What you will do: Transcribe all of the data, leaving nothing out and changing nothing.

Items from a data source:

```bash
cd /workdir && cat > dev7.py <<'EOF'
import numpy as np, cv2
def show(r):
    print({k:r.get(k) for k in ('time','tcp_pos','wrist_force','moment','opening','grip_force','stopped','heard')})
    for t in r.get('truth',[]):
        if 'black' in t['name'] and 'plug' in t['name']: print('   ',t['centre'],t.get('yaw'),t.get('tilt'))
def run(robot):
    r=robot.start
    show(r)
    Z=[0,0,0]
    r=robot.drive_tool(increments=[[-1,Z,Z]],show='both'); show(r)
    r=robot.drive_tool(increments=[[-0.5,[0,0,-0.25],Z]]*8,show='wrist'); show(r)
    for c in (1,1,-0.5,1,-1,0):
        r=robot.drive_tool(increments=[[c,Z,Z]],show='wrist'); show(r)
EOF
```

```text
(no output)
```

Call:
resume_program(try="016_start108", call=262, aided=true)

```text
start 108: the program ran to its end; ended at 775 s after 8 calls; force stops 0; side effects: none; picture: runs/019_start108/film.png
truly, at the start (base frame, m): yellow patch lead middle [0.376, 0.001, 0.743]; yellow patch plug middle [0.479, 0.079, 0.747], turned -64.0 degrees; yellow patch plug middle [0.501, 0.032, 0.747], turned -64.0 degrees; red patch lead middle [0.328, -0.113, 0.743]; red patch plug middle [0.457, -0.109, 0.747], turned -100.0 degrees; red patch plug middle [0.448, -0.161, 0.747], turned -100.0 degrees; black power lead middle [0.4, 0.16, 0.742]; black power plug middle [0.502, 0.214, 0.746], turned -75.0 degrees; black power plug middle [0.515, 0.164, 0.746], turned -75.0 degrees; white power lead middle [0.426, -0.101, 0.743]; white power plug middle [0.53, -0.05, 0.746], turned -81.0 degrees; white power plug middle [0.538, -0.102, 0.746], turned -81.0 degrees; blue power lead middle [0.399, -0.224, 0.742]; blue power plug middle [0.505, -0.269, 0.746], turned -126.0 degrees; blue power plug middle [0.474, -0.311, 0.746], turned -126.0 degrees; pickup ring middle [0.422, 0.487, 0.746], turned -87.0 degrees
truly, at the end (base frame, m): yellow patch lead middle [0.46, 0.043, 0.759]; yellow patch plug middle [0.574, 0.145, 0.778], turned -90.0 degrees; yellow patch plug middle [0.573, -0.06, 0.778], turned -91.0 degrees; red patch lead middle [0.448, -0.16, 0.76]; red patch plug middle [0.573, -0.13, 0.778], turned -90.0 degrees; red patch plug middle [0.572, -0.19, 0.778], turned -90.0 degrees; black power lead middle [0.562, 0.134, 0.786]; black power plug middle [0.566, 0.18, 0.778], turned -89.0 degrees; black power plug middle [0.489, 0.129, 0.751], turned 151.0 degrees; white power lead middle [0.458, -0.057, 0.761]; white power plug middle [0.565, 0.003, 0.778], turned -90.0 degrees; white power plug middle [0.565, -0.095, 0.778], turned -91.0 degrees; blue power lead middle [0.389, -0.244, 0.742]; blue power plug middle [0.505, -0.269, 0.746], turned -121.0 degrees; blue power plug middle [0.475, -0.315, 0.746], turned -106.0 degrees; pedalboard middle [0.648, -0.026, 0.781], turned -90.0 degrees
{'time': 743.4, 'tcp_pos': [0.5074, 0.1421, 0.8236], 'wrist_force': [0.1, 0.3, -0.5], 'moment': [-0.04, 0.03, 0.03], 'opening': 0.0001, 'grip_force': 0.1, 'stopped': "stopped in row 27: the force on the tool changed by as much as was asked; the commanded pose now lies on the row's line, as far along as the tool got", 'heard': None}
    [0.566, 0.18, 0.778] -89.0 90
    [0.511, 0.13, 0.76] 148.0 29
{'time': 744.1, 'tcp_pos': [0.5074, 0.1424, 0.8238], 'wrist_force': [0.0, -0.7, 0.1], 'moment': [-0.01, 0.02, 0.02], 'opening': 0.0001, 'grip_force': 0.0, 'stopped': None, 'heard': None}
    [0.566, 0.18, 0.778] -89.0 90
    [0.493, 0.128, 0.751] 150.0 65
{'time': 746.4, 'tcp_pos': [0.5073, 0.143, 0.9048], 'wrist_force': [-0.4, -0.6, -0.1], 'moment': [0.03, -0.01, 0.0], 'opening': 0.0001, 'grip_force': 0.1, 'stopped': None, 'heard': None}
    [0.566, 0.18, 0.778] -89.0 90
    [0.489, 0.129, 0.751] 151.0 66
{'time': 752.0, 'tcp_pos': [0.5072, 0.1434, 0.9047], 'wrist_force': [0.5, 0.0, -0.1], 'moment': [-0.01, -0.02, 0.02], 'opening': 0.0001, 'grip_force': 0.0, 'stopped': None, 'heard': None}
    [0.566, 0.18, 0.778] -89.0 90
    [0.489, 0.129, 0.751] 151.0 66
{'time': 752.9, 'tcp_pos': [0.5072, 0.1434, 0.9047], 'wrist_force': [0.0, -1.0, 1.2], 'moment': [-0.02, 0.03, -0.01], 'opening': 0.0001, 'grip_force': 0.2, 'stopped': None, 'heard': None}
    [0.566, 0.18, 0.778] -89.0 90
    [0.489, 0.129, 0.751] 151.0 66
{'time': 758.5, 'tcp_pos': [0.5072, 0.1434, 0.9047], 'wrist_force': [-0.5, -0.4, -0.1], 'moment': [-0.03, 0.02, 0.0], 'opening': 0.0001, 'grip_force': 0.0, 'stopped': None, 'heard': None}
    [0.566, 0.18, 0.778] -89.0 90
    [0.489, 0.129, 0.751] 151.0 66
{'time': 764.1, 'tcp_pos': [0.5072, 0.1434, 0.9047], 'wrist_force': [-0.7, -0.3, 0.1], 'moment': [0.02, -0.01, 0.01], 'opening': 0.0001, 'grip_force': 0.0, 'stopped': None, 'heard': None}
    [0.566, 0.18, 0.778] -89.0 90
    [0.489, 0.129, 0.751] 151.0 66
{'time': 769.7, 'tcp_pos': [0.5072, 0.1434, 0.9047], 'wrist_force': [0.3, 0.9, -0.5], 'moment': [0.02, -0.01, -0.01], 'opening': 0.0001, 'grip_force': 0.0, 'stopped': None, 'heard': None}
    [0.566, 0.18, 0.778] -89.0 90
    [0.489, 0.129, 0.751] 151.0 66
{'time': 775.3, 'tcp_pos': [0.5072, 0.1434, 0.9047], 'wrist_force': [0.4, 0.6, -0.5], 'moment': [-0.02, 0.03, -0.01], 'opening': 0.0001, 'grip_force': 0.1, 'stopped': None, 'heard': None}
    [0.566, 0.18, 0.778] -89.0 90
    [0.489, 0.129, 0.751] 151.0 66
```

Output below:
```bash
cd /workdir && cat > dev7.py <<'EOF'
import numpy as np, cv2
def show(r):
    print({k:r.get(k) for k in ('time','tcp_pos','wrist_force','moment','opening','grip_force','stopped','heard')})
    for t in r.get('truth',[]):
        if 'black' in t['name'] and 'plug' in t['name']: print('   ',t['centre'],t.get('yaw'),t.get('tilt'))
def run(robot):
    r=robot.start
    show(r)
    Z=[0,0,0]
    r=robot.drive_tool(increments=[[-1,Z,Z]],show='both'); show(r)
    r=robot.drive_tool(increments=[[-0.5,[0,0,-0.25],Z]]*8,show='wrist'); show(r)
    for c in (1,1,-0.5,1,-1,0):
        r=robot.drive_tool(increments=[[c,Z,Z]],show='wrist'); show(r)
EOF
```

```text
(no output)
```

Call:
resume_program(try="016_start108", call=262, aided=true)

```text
start 108: the program ran to its end; ended at 775 s after 8 calls; force stops 0; side effects: none; picture: runs/019_start108/film.png
truly, at the start (base frame, m): yellow patch lead middle [0.376, 0.001, 0.743]; yellow patch plug middle [0.479, 0.079, 0.747], turned -64.0 degrees; yellow patch plug middle [0.501, 0.032, 0.747], turned -64.0 degrees; red patch lead middle [0.328, -0.113, 0.743]; red patch plug middle [0.457, -0.109, 0.747], turned -100.0 degrees; red patch plug middle [0.448, -0.161, 0.747], turned -100.0 degrees; black power lead middle [0.4, 0.16, 0.742]; black power plug middle [0.502, 0.214, 0.746], turned -75.0 degrees; black power plug middle [0.515, 0.164, 0.746], turned -75.0 degrees; white power lead middle [0.426, -0.101, 0.743]; white power plug middle [0.53, -0.05, 0.746], turned -81.0 degrees; white power plug middle [0.538, -0.102, 0.746], turned -81.0 degrees; blue power lead middle [0.399, -0.224, 0.742]; blue power plug middle [0.505, -0.269, 0.746], turned -126.0 degrees; blue power plug middle [0.474, -0.311, 0.746], turned -126.0 degrees; pickup ring middle [0.422, 0.487, 0.746], turned -87.0 degrees
truly, at the end (base frame, m): yellow patch lead middle [0.46, 0.043, 0.759]; yellow patch plug middle [0.574, 0.145, 0.778], turned -90.0 degrees; yellow patch plug middle [0.573, -0.06, 0.778], turned -91.0 degrees; red patch lead middle [0.448, -0.16, 0.76]; red patch plug middle [0.573, -0.13, 0.778], turned -90.0 degrees; red patch plug middle [0.572, -0.19, 0.778], turned -90.0 degrees; black power lead middle [0.562, 0.134, 0.786]; black power plug middle [0.566, 0.18, 0.778], turned -89.0 degrees; black power plug middle [0.489, 0.129, 0.751], turned 151.0 degrees; white power lead middle [0.458, -0.057, 0.761]; white power plug middle [0.565, 0.003, 0.778], turned -90.0 degrees; white power plug middle [0.565, -0.095, 0.778], turned -91.0 degrees; blue power lead middle [0.389, -0.244, 0.742]; blue power plug middle [0.505, -0.269, 0.746], turned -121.0 degrees; blue power plug middle [0.475, -0.315, 0.746], turned -106.0 degrees; pedalboard middle [0.648, -0.026, 0.781], turned -90.0 degrees
{'time': 743.4, 'tcp_pos': [0.5074, 0.1421, 0.8236], 'wrist_force': [0.1, 0.3, -0.5], 'moment': [-0.04, 0.03, 0.03], 'opening': 0.0001, 'grip_force': 0.1, 'stopped': "stopped in row 27: the force on the tool changed by as much as was asked; the commanded pose now lies on the row's line, as far along as the tool got", 'heard': None}
    [0.566, 0.18, 0.778] -89.0 90
    [0.511, 0.13, 0.76] 148.0 29
{'time': 744.1, 'tcp_pos': [0.5074, 0.1424, 0.8238], 'wrist_force': [0.0, -0.7, 0.1], 'moment': [-0.01, 0.02, 0.02], 'opening': 0.0001, 'grip_force': 0.0, 'stopped': None, 'heard': None}
    [0.566, 0.18, 0.778] -89.0 90
    [0.493, 0.128, 0.751] 150.0 65
{'time': 746.4, 'tcp_pos': [0.5073, 0.143, 0.9048], 'wrist_force': [-0.4, -0.6, -0.1], 'moment': [0.03, -0.01, 0.0], 'opening': 0.0001, 'grip_force': 0.1, 'stopped': None, 'heard': None}
    [0.566, 0.18, 0.778] -89.0 90
    [0.489, 0.129, 0.751] 151.0 66
{'time': 752.0, 'tcp_pos': [0.5072, 0.1434, 0.9047], 'wrist_force': [0.5, 0.0, -0.1], 'moment': [-0.01, -0.02, 0.02], 'opening': 0.0001, 'grip_force': 0.0, 'stopped': None, 'heard': None}
    [0.566, 0.18, 0.778] -89.0 90
    [0.489, 0.129, 0.751] 151.0 66
{'time': 752.9, 'tcp_pos': [0.5072, 0.1434, 0.9047], 'wrist_force': [0.0, -1.0, 1.2], 'moment': [-0.02, 0.03, -0.01], 'opening': 0.0001, 'grip_force': 0.2, 'stopped': None, 'heard': None}
    [0.566, 0.18, 0.778] -89.0 90
    [0.489, 0.129, 0.751] 151.0 66
{'time': 758.5, 'tcp_pos': [0.5072, 0.1434, 0.9047], 'wrist_force': [-0.5, -0.4, -0.1], 'moment': [-0.03, 0.02, 0.0], 'opening': 0.0001, 'grip_force': 0.0, 'stopped': None, 'heard': None}
    [0.566, 0.18, 0.778] -89.0 90
    [0.489, 0.129, 0.751] 151.0 66
{'time': 764.1, 'tcp_pos': [0.5072, 0.1434, 0.9047], 'wrist_force': [-0.7, -0.3, 0.1], 'moment': [0.02, -0.01, 0.01], 'opening': 0.0001, 'grip_force': 0.0, 'stopped': None, 'heard': None}
    [0.566, 0.18, 0.778] -89.0 90
    [0.489, 0.129, 0.751] 151.0 66
{'time': 769.7, 'tcp_pos': [0.5072, 0.1434, 0.9047], 'wrist_force': [0.3, 0.9, -0.5], 'moment': [0.02, -0.01, -0.01], 'opening': 0.0001, 'grip_force': 0.0, 'stopped': None, 'heard': None}
    [0.566, 0.18, 0.778] -89.0 90
    [0.489, 0.129, 0.751] 151.0 66
{'time': 775.3, 'tcp_pos': [0.5072, 0.1434, 0.9047], 'wrist_force': [0.4, 0.6, -0.5], 'moment': [-0.02, 0.03, -0.01], 'opening': 0.0001, 'grip_force': 0.1, 'stopped': None, 'heard': None}
    [0.566, 0.18, 0.778] -89.0 90
    [0.489, 0.129, 0.751] 151.0 66
```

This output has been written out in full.